Basically, from everyone I have talked to, emailed, read blogs, etc. that have personally been through GRS plus reading many different clinic web sites and information – it came down to three:  Dr. Bassard in Canada, Dr Bowers in California and Dr. Suporn in Thailand.  Anyone that had been to any of these three had raving reviews for their doctor and would go to them again.  Everything put these three at being precisely equal as well.  This made the decision all that much harder.

Dr Suporn’s method is not the standard method for GRS.  It is not the ‘inversion’ method and it results in most everything being ‘reused’.  This results in most of the same areas being sensate that a natal female has.  One of the women I talked to stated that this was a very high importance to her and Dr. Suporn came through.  She stated that other doctors would not guarantee the result would be orgasmic, however Dr. Suporn did (however she would have to pay the airfare to come back for corrective surgery – but he would guarantee it and the corrective surgery would be paid by him).

Two other factors also helped in choosing Dr. Suporn.  As my GP doctor stated:  “go with who has the most experience” and that is Dr. Suporn by a long shot.  His fees are lower as well.  I’ll be able to get both the GRS and a breast augmentation for the same price as the GRS alone here in the states (and that includes the travel expenses and the hotels).  They also keep you longer.  I will be staying in Thailand for 30 days, verses the two weeks with the others.

Dr. Bowers is herself a transsexual, having had the surgery from one of the pioneering doctors in this field and going on to study from him and eventually take over his clinic when he retired.   It was hard not to choose her.
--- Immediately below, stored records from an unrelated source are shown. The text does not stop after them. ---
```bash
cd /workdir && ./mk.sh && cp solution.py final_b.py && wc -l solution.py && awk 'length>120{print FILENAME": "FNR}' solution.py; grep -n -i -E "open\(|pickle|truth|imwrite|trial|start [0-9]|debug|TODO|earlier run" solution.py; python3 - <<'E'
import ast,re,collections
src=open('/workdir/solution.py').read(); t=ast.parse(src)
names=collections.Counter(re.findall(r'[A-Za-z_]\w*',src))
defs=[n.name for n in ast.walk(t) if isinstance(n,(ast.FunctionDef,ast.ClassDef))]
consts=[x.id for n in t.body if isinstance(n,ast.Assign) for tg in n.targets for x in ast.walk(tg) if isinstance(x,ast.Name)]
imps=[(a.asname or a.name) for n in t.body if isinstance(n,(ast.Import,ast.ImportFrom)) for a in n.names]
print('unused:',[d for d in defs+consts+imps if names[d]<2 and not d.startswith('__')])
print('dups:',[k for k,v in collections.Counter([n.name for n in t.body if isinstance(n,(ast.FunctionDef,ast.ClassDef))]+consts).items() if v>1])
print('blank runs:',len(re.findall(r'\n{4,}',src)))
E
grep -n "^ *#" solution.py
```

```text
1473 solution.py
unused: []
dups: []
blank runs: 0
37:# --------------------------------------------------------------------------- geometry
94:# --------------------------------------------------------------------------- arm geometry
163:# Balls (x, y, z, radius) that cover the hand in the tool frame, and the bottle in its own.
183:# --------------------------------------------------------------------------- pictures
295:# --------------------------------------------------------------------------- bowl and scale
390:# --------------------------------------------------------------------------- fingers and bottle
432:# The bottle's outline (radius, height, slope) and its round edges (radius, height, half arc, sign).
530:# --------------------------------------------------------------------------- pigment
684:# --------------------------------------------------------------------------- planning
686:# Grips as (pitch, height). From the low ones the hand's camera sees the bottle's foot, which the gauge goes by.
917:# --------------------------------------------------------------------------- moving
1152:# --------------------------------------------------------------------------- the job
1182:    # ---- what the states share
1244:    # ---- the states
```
I’ve had glowing reviews from people I know that went to Dr. Bassard’s clinic in Montreal.  My sons and grandsons live in Minnesota and I would have been able to stop over on my way back, breaking up the journey and being able to recuperate closer to the clinic.

But in the end, it was a letter from a friend that went to Dr. Suporn that finally allowed me to decide.  The different technique, the additional sensate tissues and layers, the more ‘normal’ appearance and the additional comfort that Thailand affords, all added up to make it the winning ticket!

Of course there are other things that I now have to take care of:

  • Airline tickets that cross the international date line (the flight is 21 hours, plus crossing the date line – so exactly which day do I actually land?  The tickets give the time of landing but not the date – ack)
  • Getting my passport updated, in time.  I already had turned this in only to have it returned stating that I used the wrong form and please attach a letter from my doctor, which I had and they did not return!
  • Getting a visitor visa for Thailand.  Their consulate here is on a different island, so I may have to fly over there just to get this.
  • Transferring a large amount of money overseas – governments don’t like that – smells of terrorism.  So lots of red tape plus a lot of intermediate banks that all want to charge a fee.
  • Cardiac stress tests (like why do I want to stress that?  Does not sound nice at all) and other medical tests.
  • My partner (will be my spouse a week from now) is coming with and will have to deal with all the name changing and especially passport and visa issues.

I’ll keep posting as this progresses.